The economics of GD are quite a bit different than Path of Exile. As a f2p game, those big spikes in players returning don’t really mean much in terms of profit, since a lot of those people will never pay anything or their life-time expenditure will be some low amount. The real purpose of the expansions is to keep a smaller core audience playing, much like you suggest we could do… however, how do we actually make money off people just sticking around and playing? F2p games make a huge portion of their profits off a small dedicated group of loyal players by getting them to spend huge amounts over time.

It’s funny because I think a lot of hardcore players hate f2p but it’s the game model that best supports continued investment in a game, to create content for that audience. Yet, I think if we turned to that, people would be upset. GD is also not set up for that - you need secure servers, you need your game to be always-online, and you need an in-game micro-transaction economy.

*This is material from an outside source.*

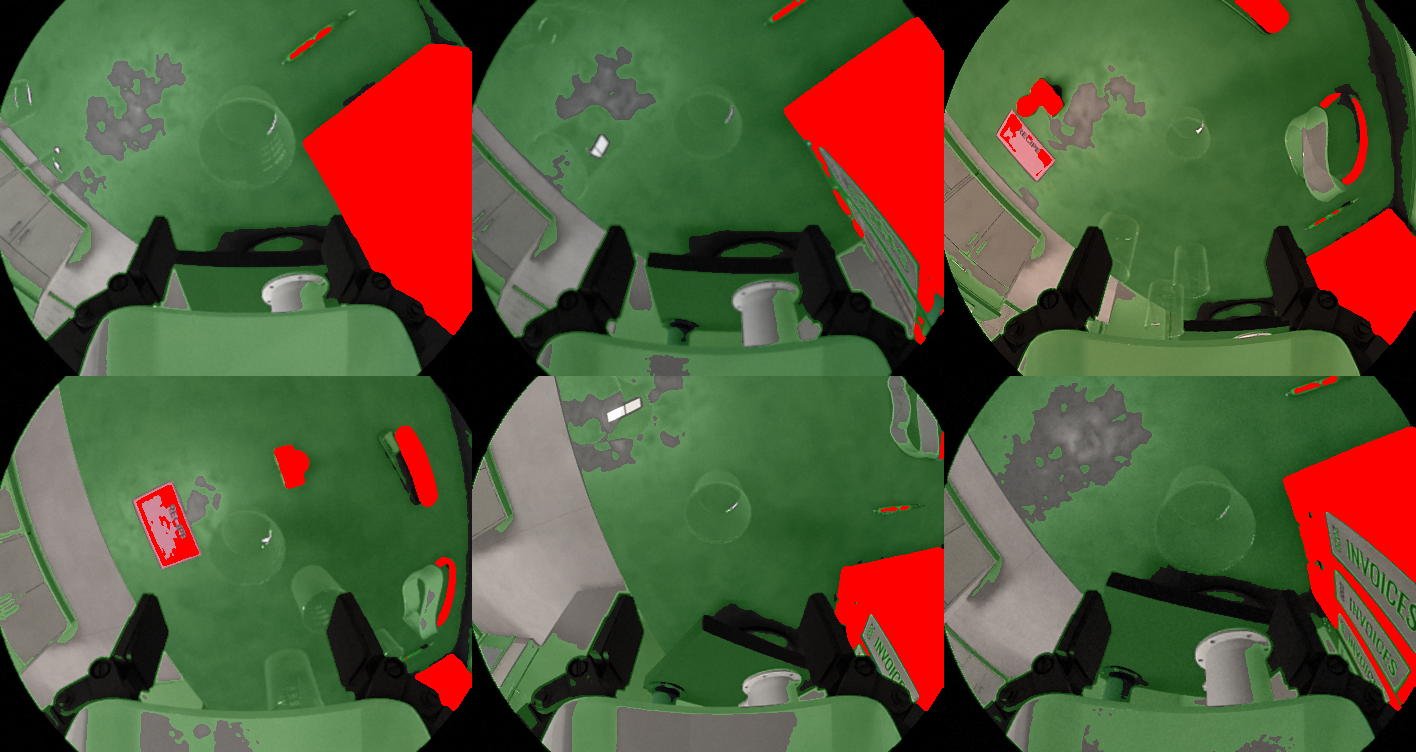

GD earns revenue completely differently. We make the vast majority of profit that we’re going to make from players the moment they purchase the game (any additional revenue coming from DLC purchases, which many people also do up front anyway). The vast majority, something like 90%+ of GD players never play through more than once. They have some fun with the game, are satisfied and move on. I don’t think there is much we can do to change that, it’s just the nature of most people. It’s the reason PoE has those dramatic ups and downs in player numbers - most people return, play through the new content once, then leave, probably without spending any money.

GD player numbers go up when we have sales and release DLC. On a day to day basis though, GD sales are higher now than they were this time last year (although once we get past the 2016 release date, that won’t be the case, given the huge spike we had at release). The average player numbers for GD have been fairly consistent and were actually higher in Feb than in the prior 8 months, so I certainly wouldn’t say they’re dropping off. Of course they’re lower than at release, when everyone showed up to play through the finished game for the first time…

So I think GD has been fairly stable and will continue to be a good source of revenue for us for at least another year or two. The expansion will certainly help with that and if it does well enough, we’ll put out additional content.

At some point, there will be a diminishing return though and the solution for that is to keep creating new games that can capture people’s interest again.